Logo Bloomberg Technoz

Bloomberg Technoz, Jakarta - Peluang kenaikan bunga acuan Federal Reserve yang semakin besar menyusul data inflasi belanja konsumen yang masih di atas ekspektasi pelaku pasar, memicu tekanan pada pasar surat utang negara dan memupus kekuatan rupiah.

Pengumuman data inflasi Juni yang mencatat angka lebih rendah di 3,52%, turun signifikan dibandingkan inflasi Mei di 4% dan juga lebih rendah ketimbang konsensus ekonom, tidak mampu memberikan katalis positif bagi nilai tukar rupiah dan pamor surat utang RI terutama di tenor lebih pendek.

Pasangan USD/IDR diperdagangkan di kisaran Rp15.029/US$, mengindikasikan pelemahan nilai tukar rupiah sekitar 36 bps pada pukul 11:51 WIB, Senin (3/7/2023). Nilai tukar rupiah sempat menyentuh level terlemah hari ini di posisi Rp15.038/US$ pada awal perdagangan.

Adapun tingkat imbal hasil atau yield Surat Utang Negara (SUN/INDOGB) sebagian mencatat kenaikan, indikasi adanya tekanan jual yang meluruhkan harga. Imbal hasil SUN tenor 2 tahun naik tipis ke 5,882%, disusul kenaikan yield SUN 5 tahun di 5,925%. Namun, yield benchmark SUN 10 tahun dan 15 tahun masing-masing menunjukkan penurunan di 6,246% dan 6,470%. Para pemodal menunjukkan animo lebih besar pada surat utang RI tenor lebih panjang.

Di saat yang sama, yield US Treasury, surat utang AS tenor 10 tahun semakin tinggi ke level 3,837%, membawa selisih antara INDOGB dan UST ke kisaran 240 bps.

Tekanan di pasar obligasi negara tidak bisa dilepaskan dari semakin tingginya probabilitas kenaikan bunga acuan Fed fund rate hingga dua kali di sisa tahun ini. 

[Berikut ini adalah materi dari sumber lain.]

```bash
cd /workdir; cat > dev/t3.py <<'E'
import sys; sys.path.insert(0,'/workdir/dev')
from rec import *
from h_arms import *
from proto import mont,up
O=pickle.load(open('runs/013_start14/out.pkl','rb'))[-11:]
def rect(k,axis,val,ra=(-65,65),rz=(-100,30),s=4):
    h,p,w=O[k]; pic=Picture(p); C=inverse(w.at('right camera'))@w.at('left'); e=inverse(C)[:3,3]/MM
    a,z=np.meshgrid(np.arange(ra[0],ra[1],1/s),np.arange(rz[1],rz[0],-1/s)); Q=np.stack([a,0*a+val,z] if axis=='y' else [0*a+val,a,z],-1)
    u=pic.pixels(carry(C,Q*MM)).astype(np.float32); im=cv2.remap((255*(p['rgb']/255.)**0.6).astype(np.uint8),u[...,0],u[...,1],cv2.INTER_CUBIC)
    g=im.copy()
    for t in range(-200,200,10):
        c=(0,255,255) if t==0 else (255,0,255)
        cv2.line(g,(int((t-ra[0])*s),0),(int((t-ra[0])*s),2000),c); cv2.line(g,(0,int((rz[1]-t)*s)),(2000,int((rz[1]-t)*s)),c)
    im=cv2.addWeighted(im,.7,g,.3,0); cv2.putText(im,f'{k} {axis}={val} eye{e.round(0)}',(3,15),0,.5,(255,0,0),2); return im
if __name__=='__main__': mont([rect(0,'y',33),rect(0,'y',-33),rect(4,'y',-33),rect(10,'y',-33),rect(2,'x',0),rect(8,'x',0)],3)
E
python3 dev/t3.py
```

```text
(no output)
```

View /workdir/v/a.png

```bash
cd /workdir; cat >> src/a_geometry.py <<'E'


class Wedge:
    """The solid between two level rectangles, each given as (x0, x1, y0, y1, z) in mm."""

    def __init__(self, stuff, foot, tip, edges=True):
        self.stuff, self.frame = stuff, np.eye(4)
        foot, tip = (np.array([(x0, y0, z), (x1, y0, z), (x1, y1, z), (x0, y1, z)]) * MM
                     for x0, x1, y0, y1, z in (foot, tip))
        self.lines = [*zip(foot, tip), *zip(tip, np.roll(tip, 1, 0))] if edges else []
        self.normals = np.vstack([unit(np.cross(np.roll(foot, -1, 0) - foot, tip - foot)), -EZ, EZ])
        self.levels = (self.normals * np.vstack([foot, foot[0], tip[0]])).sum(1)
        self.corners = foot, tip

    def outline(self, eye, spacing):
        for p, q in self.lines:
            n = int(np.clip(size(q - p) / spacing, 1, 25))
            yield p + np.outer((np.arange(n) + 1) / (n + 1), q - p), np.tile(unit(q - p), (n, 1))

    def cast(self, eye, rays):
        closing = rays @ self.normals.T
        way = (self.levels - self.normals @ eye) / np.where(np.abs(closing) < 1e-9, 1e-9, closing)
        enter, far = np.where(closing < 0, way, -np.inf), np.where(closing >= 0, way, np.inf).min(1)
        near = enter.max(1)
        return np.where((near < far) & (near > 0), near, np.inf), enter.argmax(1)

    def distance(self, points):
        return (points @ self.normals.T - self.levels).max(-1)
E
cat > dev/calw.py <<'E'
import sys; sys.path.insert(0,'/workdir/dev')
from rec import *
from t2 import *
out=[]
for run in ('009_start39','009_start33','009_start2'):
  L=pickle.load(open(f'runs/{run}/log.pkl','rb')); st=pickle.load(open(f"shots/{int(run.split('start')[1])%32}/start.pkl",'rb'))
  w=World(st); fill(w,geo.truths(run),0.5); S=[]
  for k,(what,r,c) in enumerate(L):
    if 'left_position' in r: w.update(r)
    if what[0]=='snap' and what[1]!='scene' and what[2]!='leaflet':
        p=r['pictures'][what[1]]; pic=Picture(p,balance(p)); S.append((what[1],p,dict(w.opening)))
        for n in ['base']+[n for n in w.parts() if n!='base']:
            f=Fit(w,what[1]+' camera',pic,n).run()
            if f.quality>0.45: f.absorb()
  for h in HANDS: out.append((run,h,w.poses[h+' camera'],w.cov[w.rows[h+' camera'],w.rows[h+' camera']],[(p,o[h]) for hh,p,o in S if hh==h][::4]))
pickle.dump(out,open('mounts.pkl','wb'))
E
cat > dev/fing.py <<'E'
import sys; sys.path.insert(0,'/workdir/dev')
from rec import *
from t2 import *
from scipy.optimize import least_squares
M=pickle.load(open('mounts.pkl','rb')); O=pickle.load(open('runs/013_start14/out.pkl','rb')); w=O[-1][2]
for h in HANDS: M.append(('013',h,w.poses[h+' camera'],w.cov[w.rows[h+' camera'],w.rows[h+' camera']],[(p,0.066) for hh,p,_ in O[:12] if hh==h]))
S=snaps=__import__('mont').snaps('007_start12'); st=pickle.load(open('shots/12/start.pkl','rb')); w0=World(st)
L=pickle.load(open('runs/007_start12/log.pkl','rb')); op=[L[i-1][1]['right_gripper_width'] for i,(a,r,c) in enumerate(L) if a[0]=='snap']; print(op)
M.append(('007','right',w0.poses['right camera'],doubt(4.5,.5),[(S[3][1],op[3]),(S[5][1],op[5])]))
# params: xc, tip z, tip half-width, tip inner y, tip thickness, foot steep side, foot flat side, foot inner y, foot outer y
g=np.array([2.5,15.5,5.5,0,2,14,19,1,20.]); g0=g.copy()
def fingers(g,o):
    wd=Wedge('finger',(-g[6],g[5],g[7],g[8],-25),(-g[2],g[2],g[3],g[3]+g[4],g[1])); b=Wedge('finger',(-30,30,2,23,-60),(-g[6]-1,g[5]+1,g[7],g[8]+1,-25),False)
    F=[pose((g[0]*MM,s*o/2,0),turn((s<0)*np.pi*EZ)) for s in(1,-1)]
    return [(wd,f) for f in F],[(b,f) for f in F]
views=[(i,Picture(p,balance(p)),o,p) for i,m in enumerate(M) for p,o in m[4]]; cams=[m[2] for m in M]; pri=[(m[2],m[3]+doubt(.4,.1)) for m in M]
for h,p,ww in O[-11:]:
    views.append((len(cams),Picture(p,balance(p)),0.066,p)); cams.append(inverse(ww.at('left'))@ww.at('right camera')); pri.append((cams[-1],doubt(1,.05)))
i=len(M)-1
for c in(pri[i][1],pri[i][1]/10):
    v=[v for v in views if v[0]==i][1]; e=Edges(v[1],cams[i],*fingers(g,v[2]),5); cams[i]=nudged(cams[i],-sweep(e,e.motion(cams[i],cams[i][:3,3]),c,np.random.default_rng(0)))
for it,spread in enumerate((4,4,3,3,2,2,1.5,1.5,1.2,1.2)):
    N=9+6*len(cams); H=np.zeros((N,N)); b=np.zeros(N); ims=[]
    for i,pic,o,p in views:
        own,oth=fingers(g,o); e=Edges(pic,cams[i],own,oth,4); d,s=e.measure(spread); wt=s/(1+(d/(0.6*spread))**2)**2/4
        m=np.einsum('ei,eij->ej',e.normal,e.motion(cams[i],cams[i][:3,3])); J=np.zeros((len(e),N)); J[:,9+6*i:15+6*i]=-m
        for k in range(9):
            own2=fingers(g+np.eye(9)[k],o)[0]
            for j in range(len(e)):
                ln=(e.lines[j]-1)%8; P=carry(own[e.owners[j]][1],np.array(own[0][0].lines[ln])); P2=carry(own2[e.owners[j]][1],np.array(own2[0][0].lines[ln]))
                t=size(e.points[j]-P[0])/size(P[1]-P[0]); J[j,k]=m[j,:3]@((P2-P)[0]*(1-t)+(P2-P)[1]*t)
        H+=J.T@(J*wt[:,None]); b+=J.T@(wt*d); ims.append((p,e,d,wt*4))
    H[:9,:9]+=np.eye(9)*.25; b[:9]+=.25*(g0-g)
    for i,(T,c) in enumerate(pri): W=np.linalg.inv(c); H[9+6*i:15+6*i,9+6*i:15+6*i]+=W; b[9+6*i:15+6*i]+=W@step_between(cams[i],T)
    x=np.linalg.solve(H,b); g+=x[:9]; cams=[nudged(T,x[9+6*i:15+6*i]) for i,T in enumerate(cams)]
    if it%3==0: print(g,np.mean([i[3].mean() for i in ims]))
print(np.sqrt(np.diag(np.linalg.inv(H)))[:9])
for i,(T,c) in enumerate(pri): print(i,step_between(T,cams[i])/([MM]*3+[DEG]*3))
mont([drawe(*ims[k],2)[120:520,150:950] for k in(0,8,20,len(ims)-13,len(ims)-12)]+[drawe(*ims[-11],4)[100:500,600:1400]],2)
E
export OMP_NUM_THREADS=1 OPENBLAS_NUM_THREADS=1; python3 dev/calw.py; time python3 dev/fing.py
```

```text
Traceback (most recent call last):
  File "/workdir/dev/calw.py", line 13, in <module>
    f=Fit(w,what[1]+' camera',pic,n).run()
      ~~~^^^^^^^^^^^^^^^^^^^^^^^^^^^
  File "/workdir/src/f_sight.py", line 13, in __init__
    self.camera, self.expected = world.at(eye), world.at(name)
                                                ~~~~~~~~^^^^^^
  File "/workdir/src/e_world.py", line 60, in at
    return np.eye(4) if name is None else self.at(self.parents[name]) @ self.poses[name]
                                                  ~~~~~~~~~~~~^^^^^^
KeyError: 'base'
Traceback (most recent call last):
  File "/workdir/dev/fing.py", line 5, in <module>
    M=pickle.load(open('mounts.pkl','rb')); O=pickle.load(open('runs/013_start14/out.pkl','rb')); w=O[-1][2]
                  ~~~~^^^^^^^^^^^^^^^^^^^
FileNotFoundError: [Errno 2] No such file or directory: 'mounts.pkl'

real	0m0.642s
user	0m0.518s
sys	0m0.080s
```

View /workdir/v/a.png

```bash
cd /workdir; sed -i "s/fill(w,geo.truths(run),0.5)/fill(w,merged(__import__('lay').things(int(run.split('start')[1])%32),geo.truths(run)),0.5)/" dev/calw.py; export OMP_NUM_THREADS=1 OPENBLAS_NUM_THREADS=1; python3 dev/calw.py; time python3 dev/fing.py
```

Inflasi inti Personal Consumption Expenditure (PCE) Amerika pada Mei lalu hanya turun tipis menjadi 4,6% dari 4,7% di bulan sebelumnya di kala inflasi umum PCE negeri itu mencatat perlambatan sesuai ekspektasi pasar di level 3,8%.

Data terbaru indeks yang menjadi acuan utama kebijakan bunga The Fed tersebut langsung melonjakkan ekspektasi pelaku pasar bahwa kenaikan Fed fund rate pada akhir Juli ini hampir pasti terjadi dengan probabilitas hingga 87,4%. Yaitu naik ke level 5,5%.

Sementara itu, pelaku pasar dan analis juga semakin yakin The Fed akan melanjutkan kenaikan bunga acuan sebesar 25 bps pada November atau Desember nanti ke level 5,75% dengan probabilitas lebih dari 30%. Ekspektasi itu akan melejitkan pamor dolar Amerika dan secara otomatis menekan mata uang yang menjadi lawannya. 

Rebound manufaktur karena libur usai

Aktivitas manufaktur yang diukur dengan Purchasing Managers’ Index (PMI) Indonesia pada Juni ada di 52,5. Meningkat dibandingkan bulan sebelumnya yang sebesar 50,3 dan kenaikan 2,2 poin menjadi yang tertinggi dalam 1,5 tahun terakhir. Manufaktur Indonesia berada di fase ekspansi selama 22 bulan beruntun.

Walau mencatat angka yang tinggi, menurut analis, itu masih sulit menjadi cerminan bahwa perekonomian domestik sudah di fase kuat secara stabil. "Pelemahan ekonomi dirasakan lebih dalam ketimbang yang terlihat di permukaan. Rebound manufaktur kemungkinan dipengaruhi oleh kembalinya ekonomi pasca Lebaran. Optimisme bisnis walau mencatat rebound akan tetapi relatif rendah secara historis," komentar ekonom Bahana Sekuritas Satria Sambijantoro. 

Lemahnya permintaan tecermin dari tekanan deflasi karena tekanan biaya dan ASP turun untuk pertama kalinya dalam 32 bulan, dengan "beberapa perusahaan ingin menawarkan diskon untuk mendorong penjualan", menurut laporan PMI.